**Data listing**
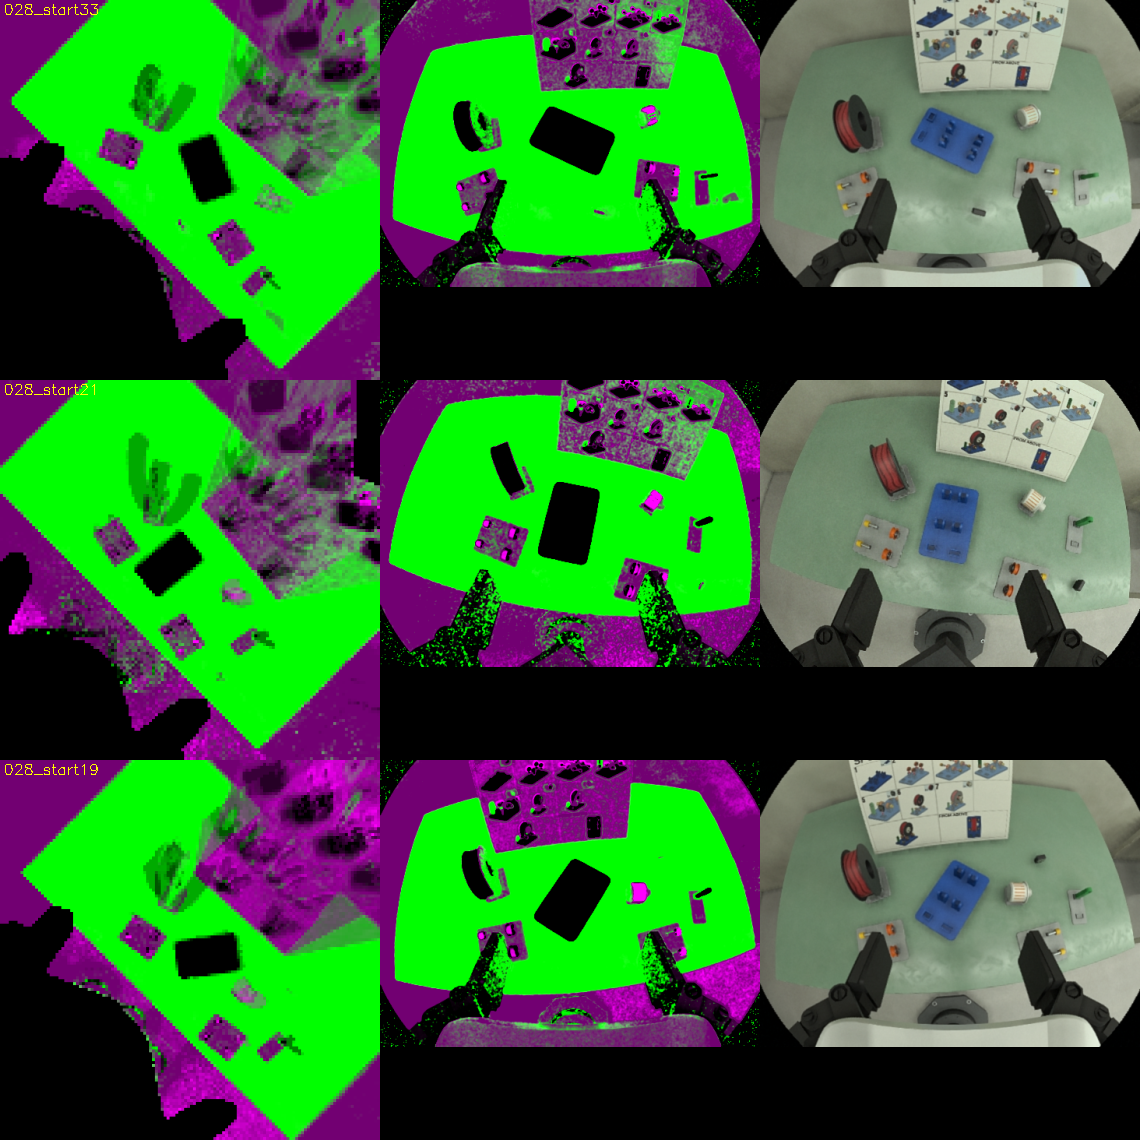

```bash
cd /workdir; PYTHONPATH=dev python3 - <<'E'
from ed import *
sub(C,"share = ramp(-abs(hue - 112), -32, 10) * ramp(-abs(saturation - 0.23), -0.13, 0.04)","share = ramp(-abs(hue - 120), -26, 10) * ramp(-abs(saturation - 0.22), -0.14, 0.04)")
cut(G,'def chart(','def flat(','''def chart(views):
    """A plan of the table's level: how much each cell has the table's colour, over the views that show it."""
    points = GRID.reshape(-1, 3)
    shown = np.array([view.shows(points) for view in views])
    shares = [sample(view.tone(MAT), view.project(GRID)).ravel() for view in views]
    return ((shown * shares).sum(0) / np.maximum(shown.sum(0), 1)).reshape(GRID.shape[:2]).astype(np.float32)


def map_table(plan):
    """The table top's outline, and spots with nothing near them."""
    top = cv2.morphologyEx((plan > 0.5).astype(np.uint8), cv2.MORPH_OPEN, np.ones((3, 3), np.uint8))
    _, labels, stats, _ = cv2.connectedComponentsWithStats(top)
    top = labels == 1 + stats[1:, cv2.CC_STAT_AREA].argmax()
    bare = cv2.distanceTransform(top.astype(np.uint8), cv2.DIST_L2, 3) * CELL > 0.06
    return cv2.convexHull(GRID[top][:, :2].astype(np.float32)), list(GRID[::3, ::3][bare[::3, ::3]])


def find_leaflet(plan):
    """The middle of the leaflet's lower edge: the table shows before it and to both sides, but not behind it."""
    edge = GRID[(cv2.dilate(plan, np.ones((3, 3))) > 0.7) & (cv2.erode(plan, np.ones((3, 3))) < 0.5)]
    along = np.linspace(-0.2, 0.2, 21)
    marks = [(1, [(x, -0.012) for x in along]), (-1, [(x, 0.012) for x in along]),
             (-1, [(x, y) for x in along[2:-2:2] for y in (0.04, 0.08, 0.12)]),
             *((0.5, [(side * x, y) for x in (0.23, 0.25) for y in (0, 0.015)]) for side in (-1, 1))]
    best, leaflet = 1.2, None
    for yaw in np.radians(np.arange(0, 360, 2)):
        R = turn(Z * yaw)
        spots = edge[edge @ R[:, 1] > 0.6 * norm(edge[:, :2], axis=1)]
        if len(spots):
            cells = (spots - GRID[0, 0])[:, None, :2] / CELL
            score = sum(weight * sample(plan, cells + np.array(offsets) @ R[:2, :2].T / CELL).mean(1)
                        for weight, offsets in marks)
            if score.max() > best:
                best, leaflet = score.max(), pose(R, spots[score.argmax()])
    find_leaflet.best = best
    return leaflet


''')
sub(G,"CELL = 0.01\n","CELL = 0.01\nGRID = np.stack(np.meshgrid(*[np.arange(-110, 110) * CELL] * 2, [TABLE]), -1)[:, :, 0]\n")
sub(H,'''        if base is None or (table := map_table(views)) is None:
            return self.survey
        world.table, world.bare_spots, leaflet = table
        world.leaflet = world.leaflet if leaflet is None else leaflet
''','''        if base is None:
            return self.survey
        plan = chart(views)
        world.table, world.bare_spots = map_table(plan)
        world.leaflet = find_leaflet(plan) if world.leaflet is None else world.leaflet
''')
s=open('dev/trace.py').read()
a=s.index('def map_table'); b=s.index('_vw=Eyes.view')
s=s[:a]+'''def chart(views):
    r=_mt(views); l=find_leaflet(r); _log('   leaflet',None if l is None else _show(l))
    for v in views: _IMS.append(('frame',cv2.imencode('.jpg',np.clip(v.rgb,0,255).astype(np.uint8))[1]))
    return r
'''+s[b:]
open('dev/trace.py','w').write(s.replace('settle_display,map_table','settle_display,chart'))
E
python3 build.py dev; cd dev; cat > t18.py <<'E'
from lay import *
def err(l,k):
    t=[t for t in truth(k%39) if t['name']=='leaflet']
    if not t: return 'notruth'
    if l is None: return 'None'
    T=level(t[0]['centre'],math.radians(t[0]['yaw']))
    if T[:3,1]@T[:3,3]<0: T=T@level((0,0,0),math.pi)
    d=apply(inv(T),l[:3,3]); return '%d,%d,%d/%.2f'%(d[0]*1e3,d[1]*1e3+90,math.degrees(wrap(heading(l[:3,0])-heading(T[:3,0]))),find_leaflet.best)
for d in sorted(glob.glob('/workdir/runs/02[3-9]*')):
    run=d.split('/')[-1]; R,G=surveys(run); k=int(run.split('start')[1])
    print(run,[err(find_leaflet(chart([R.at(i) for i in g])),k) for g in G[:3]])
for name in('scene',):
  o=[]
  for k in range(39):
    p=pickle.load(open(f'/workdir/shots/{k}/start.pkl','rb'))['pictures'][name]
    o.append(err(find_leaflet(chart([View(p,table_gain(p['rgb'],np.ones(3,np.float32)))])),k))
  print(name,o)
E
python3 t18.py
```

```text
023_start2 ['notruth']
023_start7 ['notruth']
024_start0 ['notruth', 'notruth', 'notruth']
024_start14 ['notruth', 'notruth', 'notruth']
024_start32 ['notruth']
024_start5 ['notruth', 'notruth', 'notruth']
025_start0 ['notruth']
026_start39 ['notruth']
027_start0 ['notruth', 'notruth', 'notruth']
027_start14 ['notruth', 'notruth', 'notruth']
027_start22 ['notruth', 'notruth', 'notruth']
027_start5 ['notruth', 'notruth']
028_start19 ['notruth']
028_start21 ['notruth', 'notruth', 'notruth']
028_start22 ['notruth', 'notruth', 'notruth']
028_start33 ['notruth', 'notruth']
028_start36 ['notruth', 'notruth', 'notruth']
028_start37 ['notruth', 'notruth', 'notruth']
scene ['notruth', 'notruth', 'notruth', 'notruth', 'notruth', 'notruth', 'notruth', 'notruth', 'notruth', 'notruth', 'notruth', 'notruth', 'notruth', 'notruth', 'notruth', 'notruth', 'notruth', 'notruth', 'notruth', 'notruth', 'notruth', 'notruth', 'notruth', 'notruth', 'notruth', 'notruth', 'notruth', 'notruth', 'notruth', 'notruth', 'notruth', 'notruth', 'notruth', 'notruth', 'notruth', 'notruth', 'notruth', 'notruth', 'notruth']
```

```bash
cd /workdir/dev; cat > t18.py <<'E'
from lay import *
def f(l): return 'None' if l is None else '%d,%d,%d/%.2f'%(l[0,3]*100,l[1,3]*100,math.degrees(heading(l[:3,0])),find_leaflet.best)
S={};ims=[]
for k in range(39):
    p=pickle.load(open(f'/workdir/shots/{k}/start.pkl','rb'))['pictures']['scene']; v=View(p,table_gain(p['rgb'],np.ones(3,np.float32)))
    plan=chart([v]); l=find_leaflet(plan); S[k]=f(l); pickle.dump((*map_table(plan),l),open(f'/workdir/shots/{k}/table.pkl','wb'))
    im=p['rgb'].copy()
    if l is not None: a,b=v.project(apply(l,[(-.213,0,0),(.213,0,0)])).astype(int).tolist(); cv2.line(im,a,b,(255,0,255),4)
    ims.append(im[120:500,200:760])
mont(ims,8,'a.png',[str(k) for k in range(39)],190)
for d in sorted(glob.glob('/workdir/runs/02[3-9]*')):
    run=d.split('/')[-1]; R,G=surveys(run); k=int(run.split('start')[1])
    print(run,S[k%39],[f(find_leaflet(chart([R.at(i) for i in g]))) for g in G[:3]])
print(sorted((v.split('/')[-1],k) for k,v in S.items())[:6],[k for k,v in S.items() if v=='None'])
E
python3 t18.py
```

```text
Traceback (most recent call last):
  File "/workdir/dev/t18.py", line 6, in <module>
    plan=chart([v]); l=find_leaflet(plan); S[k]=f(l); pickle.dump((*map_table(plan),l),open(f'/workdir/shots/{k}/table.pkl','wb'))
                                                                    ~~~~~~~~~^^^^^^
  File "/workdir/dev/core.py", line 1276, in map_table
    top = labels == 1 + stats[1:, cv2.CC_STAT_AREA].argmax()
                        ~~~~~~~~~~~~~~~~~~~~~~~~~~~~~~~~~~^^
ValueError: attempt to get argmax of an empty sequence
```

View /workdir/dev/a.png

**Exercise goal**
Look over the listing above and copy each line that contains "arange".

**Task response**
    for yaw in np.radians(np.arange(0, 360, 2)):
sub(G,"CELL = 0.01\n","CELL = 0.01\nGRID = np.stack(np.meshgrid(*[np.arange(-110, 110) * CELL] * 2, [TABLE]), -1)[:, :, 0]\n")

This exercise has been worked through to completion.